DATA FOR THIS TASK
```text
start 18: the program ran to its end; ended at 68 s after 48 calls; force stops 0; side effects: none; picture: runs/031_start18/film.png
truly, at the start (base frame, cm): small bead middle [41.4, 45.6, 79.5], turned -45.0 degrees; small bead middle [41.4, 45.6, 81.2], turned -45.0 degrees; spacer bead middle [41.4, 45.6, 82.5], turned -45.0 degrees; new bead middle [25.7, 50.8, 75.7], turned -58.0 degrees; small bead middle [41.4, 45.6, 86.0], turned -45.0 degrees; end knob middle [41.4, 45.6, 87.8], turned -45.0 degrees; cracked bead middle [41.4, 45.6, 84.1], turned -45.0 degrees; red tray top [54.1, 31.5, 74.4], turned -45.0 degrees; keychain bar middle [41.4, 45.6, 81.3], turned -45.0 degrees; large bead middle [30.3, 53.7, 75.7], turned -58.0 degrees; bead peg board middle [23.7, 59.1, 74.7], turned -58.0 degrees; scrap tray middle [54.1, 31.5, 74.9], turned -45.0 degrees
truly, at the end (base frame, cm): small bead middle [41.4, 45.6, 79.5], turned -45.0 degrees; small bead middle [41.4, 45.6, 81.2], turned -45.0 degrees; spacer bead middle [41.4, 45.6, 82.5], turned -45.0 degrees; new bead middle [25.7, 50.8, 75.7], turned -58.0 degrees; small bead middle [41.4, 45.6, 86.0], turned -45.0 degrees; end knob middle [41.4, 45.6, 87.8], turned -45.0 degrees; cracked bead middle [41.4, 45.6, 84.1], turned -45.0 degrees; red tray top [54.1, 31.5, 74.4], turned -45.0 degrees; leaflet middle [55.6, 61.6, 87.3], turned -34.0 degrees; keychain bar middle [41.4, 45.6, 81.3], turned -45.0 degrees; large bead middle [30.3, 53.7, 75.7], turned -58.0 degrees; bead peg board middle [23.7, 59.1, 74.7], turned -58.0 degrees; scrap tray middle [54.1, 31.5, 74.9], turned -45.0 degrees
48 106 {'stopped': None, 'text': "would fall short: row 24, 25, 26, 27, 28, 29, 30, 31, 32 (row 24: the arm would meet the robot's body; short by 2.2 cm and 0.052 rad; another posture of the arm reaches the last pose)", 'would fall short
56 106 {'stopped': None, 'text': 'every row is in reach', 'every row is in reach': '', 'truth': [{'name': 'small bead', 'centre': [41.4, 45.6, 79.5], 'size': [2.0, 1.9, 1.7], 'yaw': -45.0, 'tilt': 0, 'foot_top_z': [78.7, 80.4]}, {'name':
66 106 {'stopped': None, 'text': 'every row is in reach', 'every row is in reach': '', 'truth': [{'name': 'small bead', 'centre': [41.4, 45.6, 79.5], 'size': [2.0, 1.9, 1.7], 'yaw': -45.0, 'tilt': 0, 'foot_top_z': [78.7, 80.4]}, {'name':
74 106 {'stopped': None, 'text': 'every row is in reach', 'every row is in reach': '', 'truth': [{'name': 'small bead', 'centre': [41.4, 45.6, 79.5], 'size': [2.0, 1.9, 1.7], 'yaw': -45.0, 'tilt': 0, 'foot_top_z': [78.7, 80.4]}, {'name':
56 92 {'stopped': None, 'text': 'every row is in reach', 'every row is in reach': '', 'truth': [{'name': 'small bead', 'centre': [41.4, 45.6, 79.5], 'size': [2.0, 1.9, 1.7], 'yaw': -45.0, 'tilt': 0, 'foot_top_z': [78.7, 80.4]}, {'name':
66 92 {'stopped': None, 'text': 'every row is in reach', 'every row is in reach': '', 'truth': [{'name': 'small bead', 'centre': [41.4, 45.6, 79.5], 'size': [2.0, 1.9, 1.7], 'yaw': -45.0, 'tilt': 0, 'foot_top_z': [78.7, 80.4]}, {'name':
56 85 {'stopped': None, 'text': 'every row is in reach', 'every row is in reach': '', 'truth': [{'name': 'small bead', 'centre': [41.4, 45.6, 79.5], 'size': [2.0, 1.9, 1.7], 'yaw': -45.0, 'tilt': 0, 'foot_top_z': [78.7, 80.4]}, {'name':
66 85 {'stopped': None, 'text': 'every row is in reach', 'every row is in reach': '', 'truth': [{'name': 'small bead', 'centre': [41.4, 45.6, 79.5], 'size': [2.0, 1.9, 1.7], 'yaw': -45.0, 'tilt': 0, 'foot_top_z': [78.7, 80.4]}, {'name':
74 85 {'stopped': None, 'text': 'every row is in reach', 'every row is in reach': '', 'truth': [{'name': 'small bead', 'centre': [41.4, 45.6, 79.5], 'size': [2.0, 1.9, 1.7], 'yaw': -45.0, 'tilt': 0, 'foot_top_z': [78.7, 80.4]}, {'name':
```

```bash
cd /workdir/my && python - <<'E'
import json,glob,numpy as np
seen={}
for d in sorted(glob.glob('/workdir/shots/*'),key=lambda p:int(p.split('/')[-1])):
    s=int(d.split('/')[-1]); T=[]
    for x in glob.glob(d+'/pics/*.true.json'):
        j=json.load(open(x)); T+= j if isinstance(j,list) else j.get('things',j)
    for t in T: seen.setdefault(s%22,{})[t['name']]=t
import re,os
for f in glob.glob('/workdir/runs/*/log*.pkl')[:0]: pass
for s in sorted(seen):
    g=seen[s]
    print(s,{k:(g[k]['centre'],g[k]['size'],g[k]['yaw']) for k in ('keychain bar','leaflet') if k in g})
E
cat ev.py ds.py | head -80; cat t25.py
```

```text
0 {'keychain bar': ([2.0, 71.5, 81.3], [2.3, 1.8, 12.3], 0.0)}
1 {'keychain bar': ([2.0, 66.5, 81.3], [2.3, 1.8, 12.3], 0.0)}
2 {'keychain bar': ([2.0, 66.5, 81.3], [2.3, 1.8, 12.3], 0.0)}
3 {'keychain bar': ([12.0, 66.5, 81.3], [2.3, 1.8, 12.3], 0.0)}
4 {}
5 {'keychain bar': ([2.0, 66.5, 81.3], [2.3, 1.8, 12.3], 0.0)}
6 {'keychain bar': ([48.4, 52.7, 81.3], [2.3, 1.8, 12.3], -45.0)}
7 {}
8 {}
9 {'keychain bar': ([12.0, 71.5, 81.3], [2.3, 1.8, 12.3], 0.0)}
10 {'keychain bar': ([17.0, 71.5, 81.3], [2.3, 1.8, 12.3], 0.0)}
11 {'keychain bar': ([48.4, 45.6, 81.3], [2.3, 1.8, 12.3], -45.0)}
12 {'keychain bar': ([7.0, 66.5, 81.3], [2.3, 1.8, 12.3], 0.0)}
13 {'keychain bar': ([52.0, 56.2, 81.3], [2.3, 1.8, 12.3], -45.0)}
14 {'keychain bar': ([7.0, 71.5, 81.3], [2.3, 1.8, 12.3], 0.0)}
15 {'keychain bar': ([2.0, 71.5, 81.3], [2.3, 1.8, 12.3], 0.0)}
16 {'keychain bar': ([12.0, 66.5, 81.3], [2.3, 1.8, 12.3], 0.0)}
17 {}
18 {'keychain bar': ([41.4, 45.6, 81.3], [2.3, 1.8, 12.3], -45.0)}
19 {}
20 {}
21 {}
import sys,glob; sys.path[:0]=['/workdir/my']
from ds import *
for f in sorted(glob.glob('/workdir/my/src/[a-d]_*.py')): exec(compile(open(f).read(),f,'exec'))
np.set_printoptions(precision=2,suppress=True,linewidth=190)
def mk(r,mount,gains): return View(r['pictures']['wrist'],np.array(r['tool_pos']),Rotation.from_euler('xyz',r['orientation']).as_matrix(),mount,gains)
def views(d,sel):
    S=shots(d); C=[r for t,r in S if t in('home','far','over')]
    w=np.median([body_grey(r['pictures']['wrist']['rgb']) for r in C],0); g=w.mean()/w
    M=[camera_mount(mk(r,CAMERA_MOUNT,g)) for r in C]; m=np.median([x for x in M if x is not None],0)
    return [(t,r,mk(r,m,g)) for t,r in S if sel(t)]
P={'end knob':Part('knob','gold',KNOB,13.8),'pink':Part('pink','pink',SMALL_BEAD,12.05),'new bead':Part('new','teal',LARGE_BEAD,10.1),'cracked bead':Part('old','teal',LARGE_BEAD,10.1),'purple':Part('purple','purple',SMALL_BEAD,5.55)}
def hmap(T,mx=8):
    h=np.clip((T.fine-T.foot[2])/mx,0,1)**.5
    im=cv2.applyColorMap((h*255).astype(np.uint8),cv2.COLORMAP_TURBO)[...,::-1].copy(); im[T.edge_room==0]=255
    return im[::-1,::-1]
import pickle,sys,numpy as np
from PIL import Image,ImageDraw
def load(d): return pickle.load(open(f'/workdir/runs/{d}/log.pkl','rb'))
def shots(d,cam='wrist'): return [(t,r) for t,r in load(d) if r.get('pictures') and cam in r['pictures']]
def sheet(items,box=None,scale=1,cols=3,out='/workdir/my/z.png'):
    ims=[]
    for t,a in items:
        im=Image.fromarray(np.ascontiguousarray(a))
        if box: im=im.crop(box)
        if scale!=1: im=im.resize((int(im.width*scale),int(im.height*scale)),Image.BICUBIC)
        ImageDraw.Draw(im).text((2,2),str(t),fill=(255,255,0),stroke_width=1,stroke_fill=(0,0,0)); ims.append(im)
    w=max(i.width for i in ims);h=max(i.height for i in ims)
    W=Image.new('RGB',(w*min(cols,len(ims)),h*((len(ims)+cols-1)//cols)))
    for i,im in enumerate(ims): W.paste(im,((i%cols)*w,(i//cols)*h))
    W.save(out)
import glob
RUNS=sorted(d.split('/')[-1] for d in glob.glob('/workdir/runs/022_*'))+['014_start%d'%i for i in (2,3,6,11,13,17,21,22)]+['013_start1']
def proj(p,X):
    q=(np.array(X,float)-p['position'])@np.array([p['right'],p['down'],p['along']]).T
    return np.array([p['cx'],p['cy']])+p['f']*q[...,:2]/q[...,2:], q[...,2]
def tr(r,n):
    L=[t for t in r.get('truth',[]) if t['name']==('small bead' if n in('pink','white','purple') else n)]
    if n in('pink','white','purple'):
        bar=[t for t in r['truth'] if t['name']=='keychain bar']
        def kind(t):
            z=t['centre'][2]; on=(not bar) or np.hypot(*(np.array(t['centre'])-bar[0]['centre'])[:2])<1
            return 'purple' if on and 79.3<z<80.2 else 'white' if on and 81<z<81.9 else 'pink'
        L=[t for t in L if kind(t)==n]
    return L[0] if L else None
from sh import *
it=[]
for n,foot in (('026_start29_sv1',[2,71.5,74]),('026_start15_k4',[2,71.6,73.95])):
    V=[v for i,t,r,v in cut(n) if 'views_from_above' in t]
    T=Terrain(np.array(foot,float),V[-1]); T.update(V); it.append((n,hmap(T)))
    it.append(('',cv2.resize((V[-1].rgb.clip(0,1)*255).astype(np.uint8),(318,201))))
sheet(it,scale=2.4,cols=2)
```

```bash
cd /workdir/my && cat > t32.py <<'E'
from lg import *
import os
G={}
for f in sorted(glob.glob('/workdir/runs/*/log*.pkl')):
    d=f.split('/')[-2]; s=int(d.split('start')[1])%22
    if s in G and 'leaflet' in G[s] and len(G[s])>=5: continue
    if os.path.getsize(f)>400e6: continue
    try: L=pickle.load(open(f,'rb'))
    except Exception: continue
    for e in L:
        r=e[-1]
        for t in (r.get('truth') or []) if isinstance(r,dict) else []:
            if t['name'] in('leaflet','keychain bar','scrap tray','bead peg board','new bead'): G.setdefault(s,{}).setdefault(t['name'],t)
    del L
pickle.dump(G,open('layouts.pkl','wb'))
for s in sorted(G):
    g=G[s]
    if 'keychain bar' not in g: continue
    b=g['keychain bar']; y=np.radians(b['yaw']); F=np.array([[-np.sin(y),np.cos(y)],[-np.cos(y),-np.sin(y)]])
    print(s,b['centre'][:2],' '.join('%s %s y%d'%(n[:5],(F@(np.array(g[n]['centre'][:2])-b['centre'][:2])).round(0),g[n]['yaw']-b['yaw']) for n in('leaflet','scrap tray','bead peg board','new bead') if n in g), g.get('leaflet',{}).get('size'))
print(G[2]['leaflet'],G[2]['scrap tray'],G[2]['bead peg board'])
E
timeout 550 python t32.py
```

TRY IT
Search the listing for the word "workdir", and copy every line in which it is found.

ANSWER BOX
cd /workdir/my && python - <<'E'
for d in sorted(glob.glob('/workdir/shots/*'),key=lambda p:int(p.split('/')[-1])):
for f in glob.glob('/workdir/runs/*/log*.pkl')[:0]: pass
import sys,glob; sys.path[:0]=['/workdir/my']
for f in sorted(glob.glob('/workdir/my/src/[a-d]_*.py')): exec(compile(open(f).read(),f,'exec'))
def load(d): return pickle.load(open(f'/workdir/runs/{d}/log.pkl','rb'))
def sheet(items,box=None,scale=1,cols=3,out='/workdir/my/z.png'):
RUNS=sorted(d.split('/')[-1] for d in glob.glob('/workdir/runs/022_*'))+['014_start%d'%i for i in (2,3,6,11,13,17,21,22)]+['013_start1']
cd /workdir/my && cat > t32.py <<'E'
for f in sorted(glob.glob('/workdir/runs/*/log*.pkl')):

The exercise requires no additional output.